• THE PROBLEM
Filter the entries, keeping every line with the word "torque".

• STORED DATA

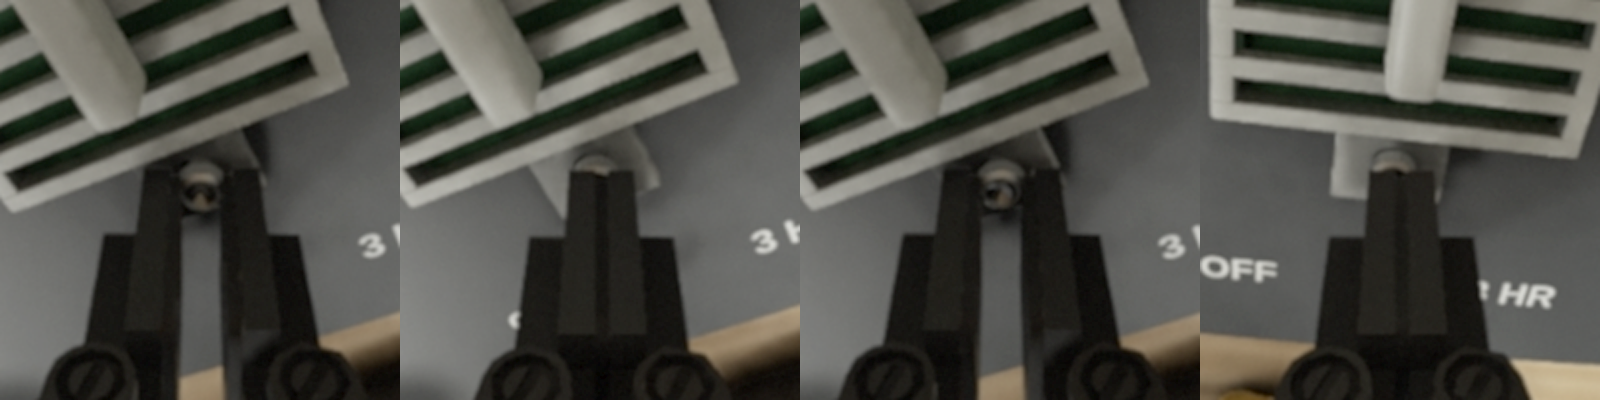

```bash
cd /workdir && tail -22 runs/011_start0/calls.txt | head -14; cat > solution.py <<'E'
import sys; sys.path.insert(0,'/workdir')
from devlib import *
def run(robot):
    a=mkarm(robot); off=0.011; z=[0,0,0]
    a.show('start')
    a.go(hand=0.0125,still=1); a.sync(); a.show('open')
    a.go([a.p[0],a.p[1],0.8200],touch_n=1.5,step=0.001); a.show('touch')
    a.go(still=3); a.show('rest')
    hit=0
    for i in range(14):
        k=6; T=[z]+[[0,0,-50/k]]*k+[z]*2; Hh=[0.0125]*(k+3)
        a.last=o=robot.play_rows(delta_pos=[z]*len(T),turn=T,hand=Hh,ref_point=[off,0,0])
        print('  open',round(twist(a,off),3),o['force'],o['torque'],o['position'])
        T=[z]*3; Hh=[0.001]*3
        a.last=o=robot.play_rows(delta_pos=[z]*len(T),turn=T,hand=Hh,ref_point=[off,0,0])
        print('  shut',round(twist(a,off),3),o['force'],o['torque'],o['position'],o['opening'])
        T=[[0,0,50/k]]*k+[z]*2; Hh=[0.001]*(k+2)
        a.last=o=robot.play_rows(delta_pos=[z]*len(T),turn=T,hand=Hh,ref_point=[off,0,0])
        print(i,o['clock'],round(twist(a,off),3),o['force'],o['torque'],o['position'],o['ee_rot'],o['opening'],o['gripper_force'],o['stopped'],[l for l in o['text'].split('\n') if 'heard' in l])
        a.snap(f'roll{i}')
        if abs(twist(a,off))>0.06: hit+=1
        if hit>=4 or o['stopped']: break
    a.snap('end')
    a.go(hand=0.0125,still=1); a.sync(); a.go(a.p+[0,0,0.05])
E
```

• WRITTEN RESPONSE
        print('  open',round(twist(a,off),3),o['force'],o['torque'],o['position'])
        print('  shut',round(twist(a,off),3),o['force'],o['torque'],o['position'],o['opening'])
        print(i,o['clock'],round(twist(a,off),3),o['force'],o['torque'],o['position'],o['ee_rot'],o['opening'],o['gripper_force'],o['stopped'],[l for l in o['text'].split('\n') if 'heard' in l])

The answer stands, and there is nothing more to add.